O repórter do New York Times especializado na cobertura de política e judiciário Charlie Savage notou que o recado da Suprema Corte é claro: o Congresso não poderá evocar a Seção 3 da 14ª emenda para reverter uma eventual vitória de Trump em 6 de janeiro de 2025, quando o resultado da votação será certificado.
Apesar de abrir caminho para Trump, no entanto, a Suprema Corte não abraçou a tese da defesa, de que essa emenda não se aplicaria ao cargo de presidente. E nem decidiu sobre o mérito da insurreição. Donald Trump ainda enfrenta dois processos pela tentativa de reverter a derrota para Joe Biden em 2020 (sendo um no âmbito federal e outro no Estado da Georgia.
O ex-presidente também responde pelos documentos secretos encontrados na Casa Branca e pela suposta compra de silêncio da atriz pornô Stormy Daniels na eleição de 2016, quando derrotou Hillary Clinton. Esse último vai a julgamento no dia 25 de março.
Para entender como o processo chegou à Suprema Corte
O que diz a 14ª emenda?
Resumidamente, a seção 3 da 14ª emenda estipula que qualquer indivíduo que tenha prestado o juramento de apoiar a Constituição e posteriormente tenha se envolvido em insurreição ou rebelião não pode ocupar cargos públicos nos Estados Unidos. A Constituição permite que o Congresso reverta essa proibição. Após a anistia aos confederados em 1872, essa lei permaneceu inativa, sendo recentemente aplicada uma vez no ano passado para destituir um funcionário no Novo México devido à sua participação na invasão ao Capitólio.
O que disse a defesa de Trump?
A equipe de defesa de Donald Trump explorou o caráter ambíguo do texto e a novidade da situação para rebater a argumentação sobre a inelegibilidade.
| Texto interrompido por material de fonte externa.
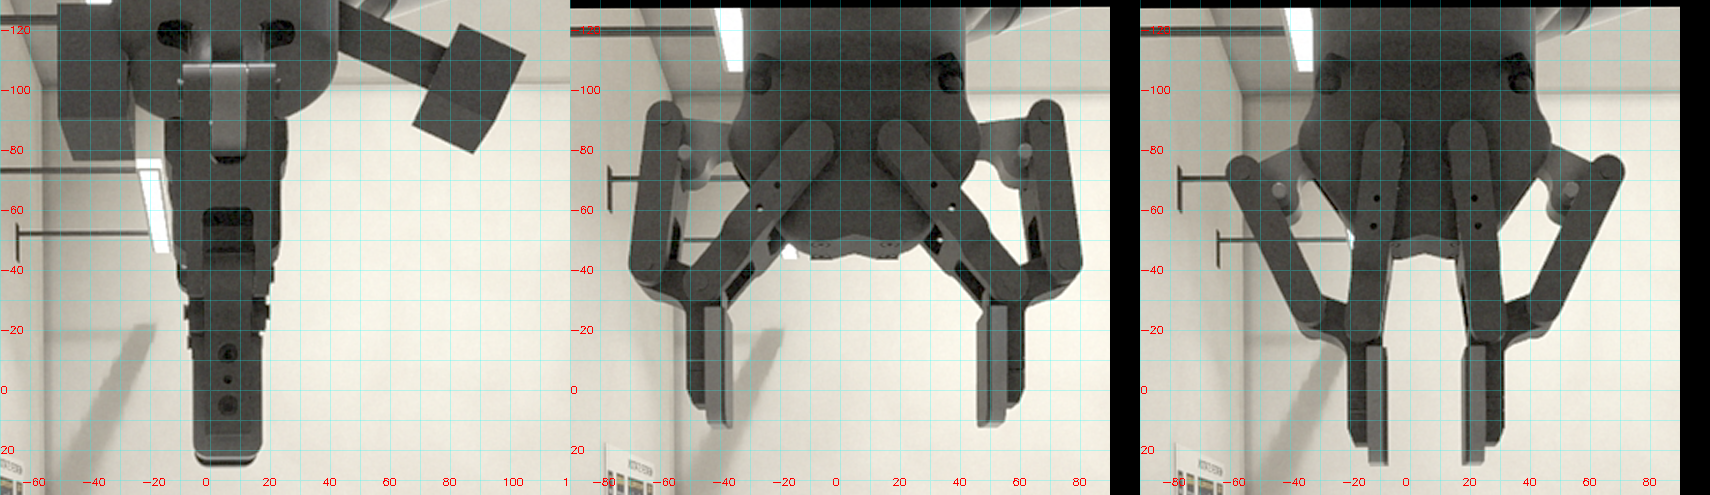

Um dos pontos levantados foi que o texto menciona explicitamente senadores e representantes do Congresso, mas não faz menção ao presidente. Portanto, os advogados do republicano argumentaram que o termo genérico “officer”, geralmente utilizado para descrever funcionários públicos e autoridades, não seria aplicável neste caso.
Além disso, a defesa do líder republicano destacou que a lei não poderia ser implementada sem antes passar por um processo de regulamentação no Congresso. Isso se deve ao fato de que os mecanismos criados no período pós-Guerra Civil já foram revogados.
O que decidiu o Colorado?
A juíza distrital do Colorado, Sarah B. Wallace, concluiu em novembro do ano passado que as ações de Trump no 6 de janeiro foram, sim, equivalentes a uma insurreição. Mas ponderou que a 14ª emenda não se aplicaria ao caso e decidiu manter o líder republicano nas cédulas.
“Parte da decisão do Tribunal é a sua relutância em adotar uma interpretação que desqualificaria um candidato à presidência sem uma indicação clara e inequívoca de que tal é a intenção da Seção 3″, escreveu a juíza no parecer de 102 páginas.
Suprema Corte do Estado, no entanto, reverteu a decisão da juíza Wallace. “A maioria do tribunal considera que o presidente Trump está desqualificado para o cargo presidencial de acordo com a seção 3 da 14ª Emenda da Constituição”, disse o parecer ao destacar que a decisão não foi tomada de forma leviana. Donald Trump recorreu e o caso foi parar na Suprema Corte.